Lowering the USC rate could cost Irish exchequer some €364m
Lowering the cost of the Universal Social Charge by a percentage point for 1.28m taxpayers earning over €17,575 would cost the exchequer €364m, or over half of all the amount that Finance Minister Michael Noonan has indicated would be available for tax cuts in his pre-election budget next month.
Increasing the €12,012 threshold for paying the USC charge to €14,000 would benefit 80,000 taxpayers and cost the exchequer €22m.
And increasing the same €12,012 entry point for paying the USC by €1,000 and re-aligning the 1.5% band would benefit all 1.74m taxpayers who pay the USC, or 72% of all income earners. That measure alone would cost €49.7m.

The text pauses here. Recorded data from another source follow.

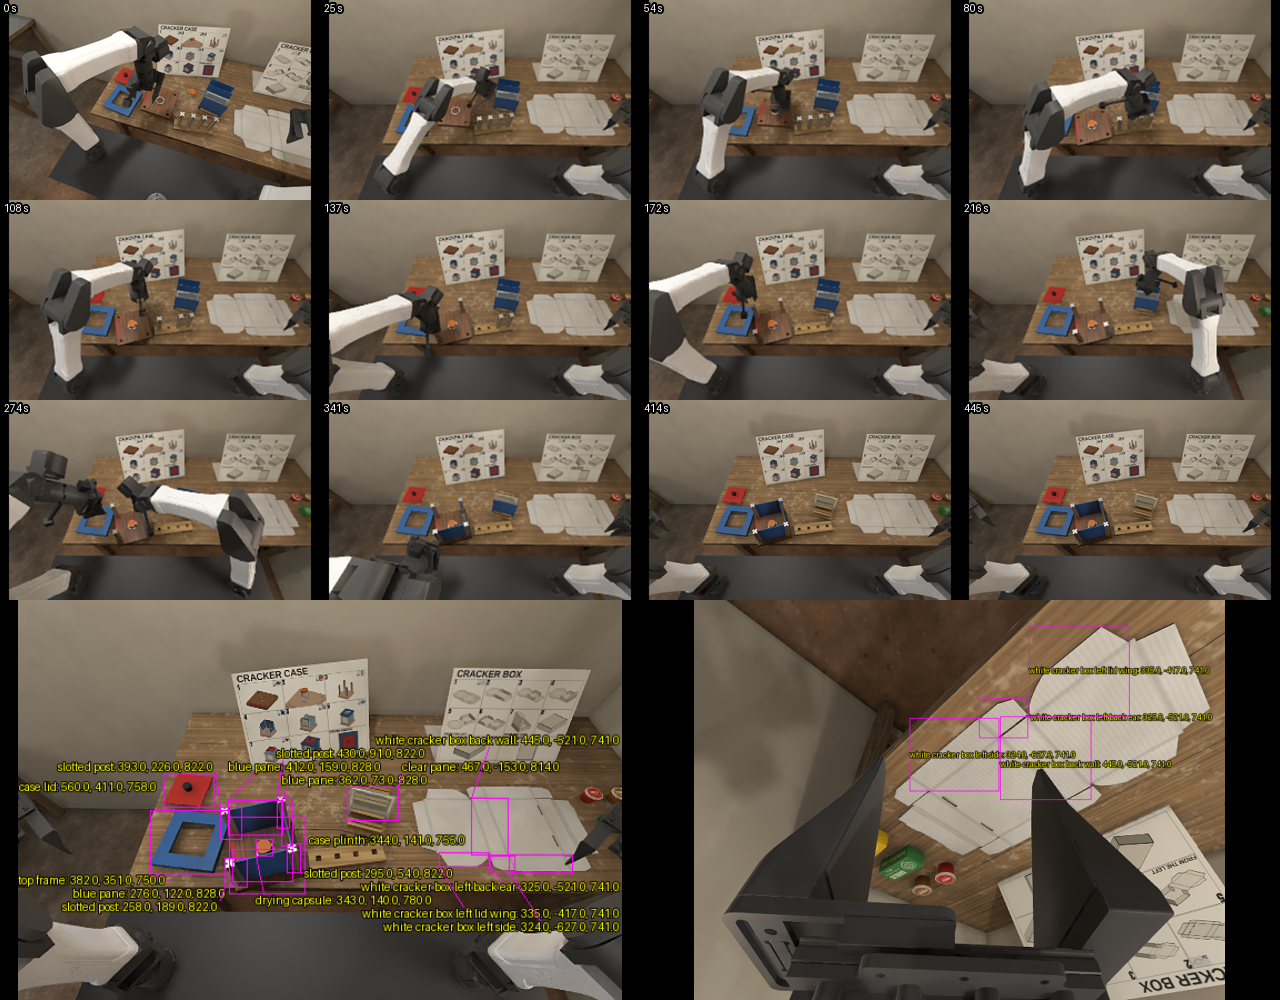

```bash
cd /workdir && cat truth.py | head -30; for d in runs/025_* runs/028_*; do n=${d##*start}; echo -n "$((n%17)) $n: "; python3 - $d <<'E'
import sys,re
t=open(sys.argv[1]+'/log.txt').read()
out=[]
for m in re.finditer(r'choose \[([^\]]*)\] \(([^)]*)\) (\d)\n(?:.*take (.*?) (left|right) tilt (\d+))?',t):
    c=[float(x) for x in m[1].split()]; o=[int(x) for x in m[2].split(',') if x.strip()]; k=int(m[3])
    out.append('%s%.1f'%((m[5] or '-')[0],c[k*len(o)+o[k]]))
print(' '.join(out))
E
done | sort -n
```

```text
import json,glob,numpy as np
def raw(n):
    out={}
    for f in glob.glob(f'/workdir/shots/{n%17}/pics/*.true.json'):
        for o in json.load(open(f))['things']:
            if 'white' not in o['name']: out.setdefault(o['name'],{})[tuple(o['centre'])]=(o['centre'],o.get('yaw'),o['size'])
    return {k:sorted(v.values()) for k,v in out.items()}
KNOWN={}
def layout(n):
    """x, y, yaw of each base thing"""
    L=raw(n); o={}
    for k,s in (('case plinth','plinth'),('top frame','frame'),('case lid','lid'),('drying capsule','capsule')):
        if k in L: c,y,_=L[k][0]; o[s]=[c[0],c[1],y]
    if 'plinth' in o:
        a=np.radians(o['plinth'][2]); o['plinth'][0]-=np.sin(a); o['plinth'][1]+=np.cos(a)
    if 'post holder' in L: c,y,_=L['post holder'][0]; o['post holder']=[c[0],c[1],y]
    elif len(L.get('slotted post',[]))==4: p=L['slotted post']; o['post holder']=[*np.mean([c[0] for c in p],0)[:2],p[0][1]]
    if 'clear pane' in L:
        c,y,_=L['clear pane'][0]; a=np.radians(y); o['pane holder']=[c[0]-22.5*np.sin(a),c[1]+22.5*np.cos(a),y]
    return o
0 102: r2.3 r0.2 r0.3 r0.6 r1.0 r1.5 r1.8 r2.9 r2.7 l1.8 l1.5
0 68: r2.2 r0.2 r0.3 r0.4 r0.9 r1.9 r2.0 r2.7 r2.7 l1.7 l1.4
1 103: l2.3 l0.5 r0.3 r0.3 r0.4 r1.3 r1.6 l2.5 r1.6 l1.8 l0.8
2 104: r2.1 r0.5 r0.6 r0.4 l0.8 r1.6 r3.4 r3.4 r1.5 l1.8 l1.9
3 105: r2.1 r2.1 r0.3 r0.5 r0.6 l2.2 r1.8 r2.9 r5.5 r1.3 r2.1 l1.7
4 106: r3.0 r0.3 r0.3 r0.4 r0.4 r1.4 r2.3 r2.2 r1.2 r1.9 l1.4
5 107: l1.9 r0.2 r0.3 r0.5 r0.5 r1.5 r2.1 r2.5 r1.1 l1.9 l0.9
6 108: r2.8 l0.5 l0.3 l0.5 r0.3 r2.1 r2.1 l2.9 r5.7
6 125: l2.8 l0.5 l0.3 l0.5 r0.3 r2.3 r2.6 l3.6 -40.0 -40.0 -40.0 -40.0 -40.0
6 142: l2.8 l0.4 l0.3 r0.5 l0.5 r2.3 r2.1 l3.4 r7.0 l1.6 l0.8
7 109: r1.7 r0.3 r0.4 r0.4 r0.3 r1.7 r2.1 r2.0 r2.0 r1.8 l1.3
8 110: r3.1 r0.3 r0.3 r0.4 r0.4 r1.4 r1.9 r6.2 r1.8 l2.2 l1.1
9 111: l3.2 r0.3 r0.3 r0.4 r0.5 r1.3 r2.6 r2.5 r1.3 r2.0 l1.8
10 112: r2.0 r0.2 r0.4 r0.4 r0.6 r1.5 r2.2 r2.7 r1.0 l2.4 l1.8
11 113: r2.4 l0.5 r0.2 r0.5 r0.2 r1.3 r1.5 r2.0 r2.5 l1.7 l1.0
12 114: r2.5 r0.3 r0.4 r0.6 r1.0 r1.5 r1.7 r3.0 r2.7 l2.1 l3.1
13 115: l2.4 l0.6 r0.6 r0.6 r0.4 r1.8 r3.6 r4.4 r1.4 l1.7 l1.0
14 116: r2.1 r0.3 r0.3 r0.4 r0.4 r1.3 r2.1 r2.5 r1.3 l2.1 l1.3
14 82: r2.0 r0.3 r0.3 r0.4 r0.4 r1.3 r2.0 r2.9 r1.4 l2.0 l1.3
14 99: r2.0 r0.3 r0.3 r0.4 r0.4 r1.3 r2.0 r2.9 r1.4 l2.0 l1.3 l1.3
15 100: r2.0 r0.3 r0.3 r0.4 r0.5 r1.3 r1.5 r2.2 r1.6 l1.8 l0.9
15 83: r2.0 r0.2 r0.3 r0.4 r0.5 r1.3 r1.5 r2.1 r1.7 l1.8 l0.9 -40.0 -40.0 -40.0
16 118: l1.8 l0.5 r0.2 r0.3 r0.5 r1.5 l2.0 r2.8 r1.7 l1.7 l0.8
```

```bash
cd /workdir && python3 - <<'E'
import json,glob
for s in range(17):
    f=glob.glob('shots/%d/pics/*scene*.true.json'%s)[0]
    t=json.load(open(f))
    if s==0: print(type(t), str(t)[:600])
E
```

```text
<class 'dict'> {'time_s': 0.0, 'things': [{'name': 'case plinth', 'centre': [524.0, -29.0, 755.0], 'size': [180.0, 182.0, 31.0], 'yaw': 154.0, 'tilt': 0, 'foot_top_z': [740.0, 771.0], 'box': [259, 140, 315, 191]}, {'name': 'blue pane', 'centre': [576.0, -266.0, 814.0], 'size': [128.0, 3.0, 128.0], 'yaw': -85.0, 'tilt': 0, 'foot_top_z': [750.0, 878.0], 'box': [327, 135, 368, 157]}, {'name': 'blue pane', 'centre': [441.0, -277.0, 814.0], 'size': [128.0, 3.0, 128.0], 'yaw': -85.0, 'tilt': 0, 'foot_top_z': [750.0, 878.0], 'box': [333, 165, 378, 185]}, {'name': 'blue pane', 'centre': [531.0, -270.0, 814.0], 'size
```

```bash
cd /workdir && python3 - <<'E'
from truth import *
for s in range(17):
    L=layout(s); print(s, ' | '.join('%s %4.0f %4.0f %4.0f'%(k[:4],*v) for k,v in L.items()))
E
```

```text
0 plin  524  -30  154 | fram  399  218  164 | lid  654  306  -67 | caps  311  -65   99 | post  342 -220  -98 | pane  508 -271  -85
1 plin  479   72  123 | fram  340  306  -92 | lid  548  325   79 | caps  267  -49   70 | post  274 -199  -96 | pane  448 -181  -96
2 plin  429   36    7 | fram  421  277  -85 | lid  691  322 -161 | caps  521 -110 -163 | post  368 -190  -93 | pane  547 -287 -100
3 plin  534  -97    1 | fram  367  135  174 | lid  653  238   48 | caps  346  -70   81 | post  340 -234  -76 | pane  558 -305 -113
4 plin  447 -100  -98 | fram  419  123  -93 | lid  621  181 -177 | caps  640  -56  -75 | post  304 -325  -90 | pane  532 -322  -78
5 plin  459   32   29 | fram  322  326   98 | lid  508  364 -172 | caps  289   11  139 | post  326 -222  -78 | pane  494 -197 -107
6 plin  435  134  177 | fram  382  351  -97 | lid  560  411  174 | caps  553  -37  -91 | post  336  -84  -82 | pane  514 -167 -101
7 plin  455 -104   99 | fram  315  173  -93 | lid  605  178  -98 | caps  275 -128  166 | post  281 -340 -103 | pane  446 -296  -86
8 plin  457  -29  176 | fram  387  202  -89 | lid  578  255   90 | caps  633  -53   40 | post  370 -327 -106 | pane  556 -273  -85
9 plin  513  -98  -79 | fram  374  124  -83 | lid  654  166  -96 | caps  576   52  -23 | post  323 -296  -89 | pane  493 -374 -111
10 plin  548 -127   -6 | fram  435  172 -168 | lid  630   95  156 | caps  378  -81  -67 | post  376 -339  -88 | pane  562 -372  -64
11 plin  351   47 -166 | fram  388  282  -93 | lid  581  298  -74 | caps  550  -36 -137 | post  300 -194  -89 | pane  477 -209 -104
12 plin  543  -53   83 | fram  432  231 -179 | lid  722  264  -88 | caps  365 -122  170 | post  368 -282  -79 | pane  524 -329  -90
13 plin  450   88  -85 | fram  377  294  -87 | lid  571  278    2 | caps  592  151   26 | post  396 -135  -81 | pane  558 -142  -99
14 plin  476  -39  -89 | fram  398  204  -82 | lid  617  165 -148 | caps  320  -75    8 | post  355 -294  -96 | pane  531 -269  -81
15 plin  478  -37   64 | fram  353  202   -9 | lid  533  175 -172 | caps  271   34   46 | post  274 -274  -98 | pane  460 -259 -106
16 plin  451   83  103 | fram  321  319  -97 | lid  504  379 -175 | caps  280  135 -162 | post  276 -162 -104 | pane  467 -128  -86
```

The estimates come from the Irish Tax Institute which yesterday published a host of figures on the costs of the fiscal options facing the finance minister in the budget.
Since last April, Minister Noonan has repeatedly said the Coalition plans to unveil an expansionary budget of between €1.2bn and €1.5bn. The measures would be evenly split between tax cuts and spending increases.
But analysts say the Tax Institute figures reveal the dilemma facing the minister.
Alan McQuaid, chief economist at Merrion Capital, said that cutting income tax or announcing other personal tax measures would likely be more beneficial because cutting the USC rates appears very costly.
“There are no easy options,” Mr McQuaid said. “I think they will focus on low income workers this year ahead of the election” because there are likely to be more votes in cutting income tax rates or thresholds.
“It does underline that €750m [in tax cuts] is not a lot of money, but of course they may raise money on petrol because oil prices are low, to compensate,” Mr McQuaid said.
Philip O’Sullivan, chief economist at Investec Ireland, predicted that the minister’s tax changes would cost about the same as the tax measures he introduced in the 2015 budget.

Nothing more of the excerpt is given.